From Painting At The Edge
A documentary film of Foster, Painting At The Edge is on general release. It shows him in his preferred place of work, namely way, way off the beaten track; canoeing down the Green River in Utah, shooting rapids, walking miles through stony terrain until he finds a favoured view to paint. There he will set up his tent. He estimates he has spent about eight years sleeping in a tent, all told. He paints for a couple of hours until it gets dark. Then he is up at dawn, painting until it’s time to move on. Every two hours he takes a tea break.
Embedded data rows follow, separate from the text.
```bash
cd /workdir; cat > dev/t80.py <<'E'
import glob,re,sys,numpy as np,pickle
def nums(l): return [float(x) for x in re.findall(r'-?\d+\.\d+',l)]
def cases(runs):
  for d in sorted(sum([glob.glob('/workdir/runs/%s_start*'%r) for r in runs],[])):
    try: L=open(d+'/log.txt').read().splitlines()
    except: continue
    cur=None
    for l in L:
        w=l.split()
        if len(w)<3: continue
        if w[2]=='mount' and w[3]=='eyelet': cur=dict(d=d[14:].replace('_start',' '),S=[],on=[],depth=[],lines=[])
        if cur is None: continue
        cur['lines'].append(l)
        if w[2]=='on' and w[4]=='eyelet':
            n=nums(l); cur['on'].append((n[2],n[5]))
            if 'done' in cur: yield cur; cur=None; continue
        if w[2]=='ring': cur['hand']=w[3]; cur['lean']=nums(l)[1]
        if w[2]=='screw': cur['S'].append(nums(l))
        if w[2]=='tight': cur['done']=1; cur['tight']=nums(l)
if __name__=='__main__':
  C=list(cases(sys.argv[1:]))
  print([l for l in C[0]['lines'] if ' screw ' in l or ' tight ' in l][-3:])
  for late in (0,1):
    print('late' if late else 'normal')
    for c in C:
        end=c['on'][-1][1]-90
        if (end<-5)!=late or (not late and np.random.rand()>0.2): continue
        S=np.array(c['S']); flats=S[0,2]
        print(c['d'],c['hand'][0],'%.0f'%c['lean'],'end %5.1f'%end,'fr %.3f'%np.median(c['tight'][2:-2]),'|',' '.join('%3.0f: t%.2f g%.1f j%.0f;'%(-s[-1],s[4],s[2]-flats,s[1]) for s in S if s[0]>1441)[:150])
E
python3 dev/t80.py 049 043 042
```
That’s it.
Foster has painted in ice fjords, underwater (drawing and then painting what he has drawn), on three separate flanks of Everest, and in the Grand Canyon. Has he noticed the effects of climate change? “I have noticed climate change and the physical destruction of things I have painted only a few years before. I paint complex and wonderful places, and I hear the chainsaws coming up behind me. I have done drawings underwater in coral reefs and painted the dazzling beauty of those places. The next year, I have returned to find it bleached and gone.”
Maybe he ought to be nominated for the Turner Prize. Because for all his conservative medium, and straightforward messaging, Tony Foster is as radical and politicised as previous winners of the Turner Prize, including Gilbert and George, Lubiana Himid or Grayson Perry. But not as fashionable.









What a great introduction to someone I didn't know Rosie, thank you
Thank you so much for this! What a thought-provoking and inspiring read to start the day.